During the study period, 128 patients met the criteria. Of these, 30 were classified as light (13 previa/17 nonprevia) and 98 were heavy (36 previa/62 nonprevia). In those with light bleeding, no statistical differences existed between previa and nonprevia bleeders and 26 (87%) had a normal outcome (95% confidence interval, 70-96%). In the 36 heavy bleeding previa cases, 6 (17%) pregnancies were lost and 24 (67%) had a normal outcome (95% confidence interval, 53-81%). In the 62 heavy nonprevia bleeding patients, 31 (50%) pregnancies were lost and a normal pregnancy outcome occurred in only 22 (35%) (95% confidence interval, 23-47%).

CONCLUSION

Overall pregnancy outcome after a primary light episode of antenatal hemorrhage between 16 and 24 weeks' gestation is fairly good. The prognosis is worse for heavy bleeding previa and nonprevia bleeding cases, but based on 95% confidence intervals, a normal outcome would be expected in greater than 50% of the placenta previa pregnancies vs a less than 50% expectation in nonprevia bleeding pregnancies.

摘要

目的

众多研究评估了可存活前产前出血后的妊娠结局,不过几乎所有这些研究都纳入了孕早期妊娠。

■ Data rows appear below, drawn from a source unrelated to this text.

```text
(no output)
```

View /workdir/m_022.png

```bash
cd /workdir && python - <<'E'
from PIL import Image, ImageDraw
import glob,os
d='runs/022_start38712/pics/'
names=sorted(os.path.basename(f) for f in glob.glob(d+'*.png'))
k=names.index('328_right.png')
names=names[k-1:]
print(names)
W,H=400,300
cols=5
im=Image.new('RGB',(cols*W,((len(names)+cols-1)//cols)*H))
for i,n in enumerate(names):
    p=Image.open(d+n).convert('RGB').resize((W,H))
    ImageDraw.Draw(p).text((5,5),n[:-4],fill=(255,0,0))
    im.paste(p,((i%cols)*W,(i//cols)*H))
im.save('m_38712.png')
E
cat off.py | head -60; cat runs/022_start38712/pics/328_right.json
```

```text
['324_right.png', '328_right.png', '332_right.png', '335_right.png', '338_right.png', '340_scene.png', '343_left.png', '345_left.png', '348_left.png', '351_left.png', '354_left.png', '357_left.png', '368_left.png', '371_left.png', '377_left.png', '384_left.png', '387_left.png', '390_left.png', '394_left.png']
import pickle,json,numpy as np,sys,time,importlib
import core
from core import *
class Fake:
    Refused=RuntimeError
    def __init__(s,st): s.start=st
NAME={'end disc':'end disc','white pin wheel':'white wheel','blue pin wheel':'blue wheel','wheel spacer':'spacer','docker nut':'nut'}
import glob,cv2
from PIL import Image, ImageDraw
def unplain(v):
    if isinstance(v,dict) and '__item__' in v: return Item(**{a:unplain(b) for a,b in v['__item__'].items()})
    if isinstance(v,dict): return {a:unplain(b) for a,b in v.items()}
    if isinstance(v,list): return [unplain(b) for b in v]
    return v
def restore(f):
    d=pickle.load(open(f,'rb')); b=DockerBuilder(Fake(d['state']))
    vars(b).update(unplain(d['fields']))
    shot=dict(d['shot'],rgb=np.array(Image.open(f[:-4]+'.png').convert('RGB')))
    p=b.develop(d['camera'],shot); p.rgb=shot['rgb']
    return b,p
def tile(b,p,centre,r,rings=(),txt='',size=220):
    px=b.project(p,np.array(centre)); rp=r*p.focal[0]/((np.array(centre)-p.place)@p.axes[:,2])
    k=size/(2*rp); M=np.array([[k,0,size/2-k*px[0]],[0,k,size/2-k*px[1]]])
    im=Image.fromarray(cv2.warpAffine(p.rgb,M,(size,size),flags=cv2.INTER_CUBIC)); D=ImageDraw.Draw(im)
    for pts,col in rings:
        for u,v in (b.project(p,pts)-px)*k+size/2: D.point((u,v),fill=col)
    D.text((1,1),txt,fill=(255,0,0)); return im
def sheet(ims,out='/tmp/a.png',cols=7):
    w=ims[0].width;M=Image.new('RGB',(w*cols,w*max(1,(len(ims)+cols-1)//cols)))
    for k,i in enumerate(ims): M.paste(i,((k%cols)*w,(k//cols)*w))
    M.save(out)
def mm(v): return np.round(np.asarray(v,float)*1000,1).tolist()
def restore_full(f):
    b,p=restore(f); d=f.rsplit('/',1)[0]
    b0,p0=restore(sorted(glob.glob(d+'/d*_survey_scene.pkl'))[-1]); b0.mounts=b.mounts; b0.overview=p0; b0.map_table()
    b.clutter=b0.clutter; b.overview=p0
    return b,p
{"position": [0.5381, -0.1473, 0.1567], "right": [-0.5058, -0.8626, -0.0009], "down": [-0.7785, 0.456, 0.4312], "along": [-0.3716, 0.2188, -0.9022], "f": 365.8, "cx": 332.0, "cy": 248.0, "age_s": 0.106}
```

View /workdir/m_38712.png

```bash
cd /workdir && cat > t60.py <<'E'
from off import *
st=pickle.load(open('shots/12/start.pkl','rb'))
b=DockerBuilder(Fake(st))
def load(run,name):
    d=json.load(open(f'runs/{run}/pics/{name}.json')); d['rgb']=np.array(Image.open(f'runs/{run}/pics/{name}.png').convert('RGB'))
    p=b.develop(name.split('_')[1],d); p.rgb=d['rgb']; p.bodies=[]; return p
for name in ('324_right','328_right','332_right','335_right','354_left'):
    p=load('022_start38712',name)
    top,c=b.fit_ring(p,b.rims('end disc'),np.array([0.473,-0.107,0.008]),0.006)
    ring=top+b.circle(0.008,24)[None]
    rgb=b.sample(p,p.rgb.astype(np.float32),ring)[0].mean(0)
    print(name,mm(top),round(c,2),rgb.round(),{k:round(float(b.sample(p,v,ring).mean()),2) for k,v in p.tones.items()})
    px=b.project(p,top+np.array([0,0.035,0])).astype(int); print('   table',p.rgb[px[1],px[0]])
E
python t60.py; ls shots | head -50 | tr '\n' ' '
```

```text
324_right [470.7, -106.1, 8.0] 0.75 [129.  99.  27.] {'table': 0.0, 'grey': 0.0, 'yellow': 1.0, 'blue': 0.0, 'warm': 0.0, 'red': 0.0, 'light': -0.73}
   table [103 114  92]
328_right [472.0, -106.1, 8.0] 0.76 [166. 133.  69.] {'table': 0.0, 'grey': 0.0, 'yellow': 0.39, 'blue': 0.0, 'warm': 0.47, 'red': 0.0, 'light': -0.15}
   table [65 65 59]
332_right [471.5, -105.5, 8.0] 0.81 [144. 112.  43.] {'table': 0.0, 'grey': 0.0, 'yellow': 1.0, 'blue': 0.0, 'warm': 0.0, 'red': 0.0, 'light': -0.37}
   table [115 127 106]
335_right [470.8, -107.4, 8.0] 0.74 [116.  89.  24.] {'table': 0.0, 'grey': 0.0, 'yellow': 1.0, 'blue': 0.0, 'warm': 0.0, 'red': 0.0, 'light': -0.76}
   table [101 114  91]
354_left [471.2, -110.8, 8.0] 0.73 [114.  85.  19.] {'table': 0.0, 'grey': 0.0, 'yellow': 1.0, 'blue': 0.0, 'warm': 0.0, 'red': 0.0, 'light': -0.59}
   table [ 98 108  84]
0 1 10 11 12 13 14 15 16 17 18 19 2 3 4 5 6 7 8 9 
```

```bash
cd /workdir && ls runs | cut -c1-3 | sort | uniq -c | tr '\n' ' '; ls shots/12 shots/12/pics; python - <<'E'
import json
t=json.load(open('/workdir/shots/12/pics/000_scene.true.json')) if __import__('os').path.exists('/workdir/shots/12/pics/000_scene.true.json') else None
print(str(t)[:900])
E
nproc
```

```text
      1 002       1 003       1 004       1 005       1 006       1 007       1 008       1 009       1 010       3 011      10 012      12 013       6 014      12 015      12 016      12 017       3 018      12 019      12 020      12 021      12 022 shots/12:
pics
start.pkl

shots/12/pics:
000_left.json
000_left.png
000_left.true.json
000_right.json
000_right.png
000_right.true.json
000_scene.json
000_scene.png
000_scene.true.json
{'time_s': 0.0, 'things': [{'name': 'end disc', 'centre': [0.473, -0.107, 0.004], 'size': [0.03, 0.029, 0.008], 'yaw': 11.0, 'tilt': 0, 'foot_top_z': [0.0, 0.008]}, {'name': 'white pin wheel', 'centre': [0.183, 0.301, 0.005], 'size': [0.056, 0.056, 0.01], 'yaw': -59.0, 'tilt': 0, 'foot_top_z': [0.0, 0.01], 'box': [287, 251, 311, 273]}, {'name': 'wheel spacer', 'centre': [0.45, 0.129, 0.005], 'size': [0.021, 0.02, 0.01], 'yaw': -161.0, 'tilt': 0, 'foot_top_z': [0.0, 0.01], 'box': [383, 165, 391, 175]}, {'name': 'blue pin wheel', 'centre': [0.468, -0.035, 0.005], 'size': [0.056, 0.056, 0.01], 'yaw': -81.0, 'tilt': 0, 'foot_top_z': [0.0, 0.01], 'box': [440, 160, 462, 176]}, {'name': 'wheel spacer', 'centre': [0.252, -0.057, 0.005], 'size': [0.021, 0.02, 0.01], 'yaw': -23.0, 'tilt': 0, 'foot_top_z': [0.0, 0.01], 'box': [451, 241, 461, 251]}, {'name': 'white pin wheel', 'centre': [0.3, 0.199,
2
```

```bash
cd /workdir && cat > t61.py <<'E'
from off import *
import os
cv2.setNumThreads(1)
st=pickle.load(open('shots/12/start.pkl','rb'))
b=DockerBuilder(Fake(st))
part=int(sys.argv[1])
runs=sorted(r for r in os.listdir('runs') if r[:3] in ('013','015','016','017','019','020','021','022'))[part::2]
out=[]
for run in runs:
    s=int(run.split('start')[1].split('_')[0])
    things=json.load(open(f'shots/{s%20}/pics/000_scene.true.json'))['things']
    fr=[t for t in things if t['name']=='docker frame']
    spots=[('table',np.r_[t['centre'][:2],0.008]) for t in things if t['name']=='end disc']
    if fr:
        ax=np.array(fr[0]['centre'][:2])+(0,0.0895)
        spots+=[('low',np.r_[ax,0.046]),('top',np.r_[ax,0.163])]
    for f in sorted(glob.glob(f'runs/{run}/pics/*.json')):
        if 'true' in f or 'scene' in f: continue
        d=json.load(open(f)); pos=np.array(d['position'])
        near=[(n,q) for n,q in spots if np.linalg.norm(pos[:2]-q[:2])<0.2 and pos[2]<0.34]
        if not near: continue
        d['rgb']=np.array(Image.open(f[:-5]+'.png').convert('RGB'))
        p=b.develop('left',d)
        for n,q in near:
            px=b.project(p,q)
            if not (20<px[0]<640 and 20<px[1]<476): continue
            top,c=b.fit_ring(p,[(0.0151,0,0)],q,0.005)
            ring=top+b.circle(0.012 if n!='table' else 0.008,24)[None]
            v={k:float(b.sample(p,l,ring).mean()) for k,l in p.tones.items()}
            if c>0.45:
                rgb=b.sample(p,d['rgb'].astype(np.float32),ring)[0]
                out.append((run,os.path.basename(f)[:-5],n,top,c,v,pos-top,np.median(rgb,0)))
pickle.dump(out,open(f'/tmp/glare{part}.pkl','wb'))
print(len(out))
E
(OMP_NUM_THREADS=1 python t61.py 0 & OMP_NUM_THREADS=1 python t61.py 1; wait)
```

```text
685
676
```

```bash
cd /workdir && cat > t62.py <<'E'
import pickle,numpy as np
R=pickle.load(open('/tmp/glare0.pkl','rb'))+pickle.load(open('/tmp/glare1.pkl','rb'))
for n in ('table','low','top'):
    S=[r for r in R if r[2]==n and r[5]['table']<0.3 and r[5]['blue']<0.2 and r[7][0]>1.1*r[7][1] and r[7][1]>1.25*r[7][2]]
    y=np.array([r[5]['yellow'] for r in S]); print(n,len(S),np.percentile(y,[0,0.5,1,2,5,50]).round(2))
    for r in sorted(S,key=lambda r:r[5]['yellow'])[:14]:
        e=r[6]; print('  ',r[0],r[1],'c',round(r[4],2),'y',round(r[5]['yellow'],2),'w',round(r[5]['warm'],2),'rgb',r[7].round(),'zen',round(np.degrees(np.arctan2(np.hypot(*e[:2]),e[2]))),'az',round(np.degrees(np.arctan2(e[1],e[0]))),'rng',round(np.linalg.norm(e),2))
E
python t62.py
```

本研究的目的是探讨妊娠16至24周之间发生的原发性产前出血后的妊娠结局。

研究设计

在12年期间,确定了所有在妊娠16至24周之间经历首次产前出血的妊娠。如果患者在妊娠16周前有任何出血史、子宫以外部位的出血史、检查结果符合宫颈机能不全或在出血事件前胎膜早破,则将其排除。所有患者均接受超声评估,并分为前置胎盘出血组和非前置胎盘出血组。出血分为重度(等于或大于月经量或初次检查时可见活动性出血)或轻度。妊娠丢失定义为妊娠24周前分娩或出院前新生儿死亡。早产是指发生在妊娠24至37周之间的分娩。正常结局定义为出院时存活且无重大新生儿疾病的婴儿。

结果

在研究期间,128例患者符合标准。其中,30例为轻度出血(前置胎盘13例/非前置胎盘17例),98例为重度出血(前置胎盘36例/非前置胎盘62例)。在轻度出血患者中,前置胎盘出血者和非前置胎盘出血者之间无统计学差异,26例(87%)结局正常(95%置信区间,70 - 96%)。在36例重度出血的前置胎盘病例中,6例(17%)妊娠丢失,24例(67%)结局正常(95%置信区间,53 - 81%)。在62例重度非前置胎盘出血患者中,31例(50%)妊娠丢失,仅22例(35%)妊娠结局正常(95%置信区间,23 - 47%)。

结论

妊娠16至24周之间原发性轻度产前出血后的总体妊娠结局相当良好。重度前置胎盘出血和非前置胎盘出血病例的预后较差,但基于95%置信区间,预计超过50%的前置胎盘妊娠结局正常,而非前置胎盘出血妊娠的预期正常结局比例不到50%。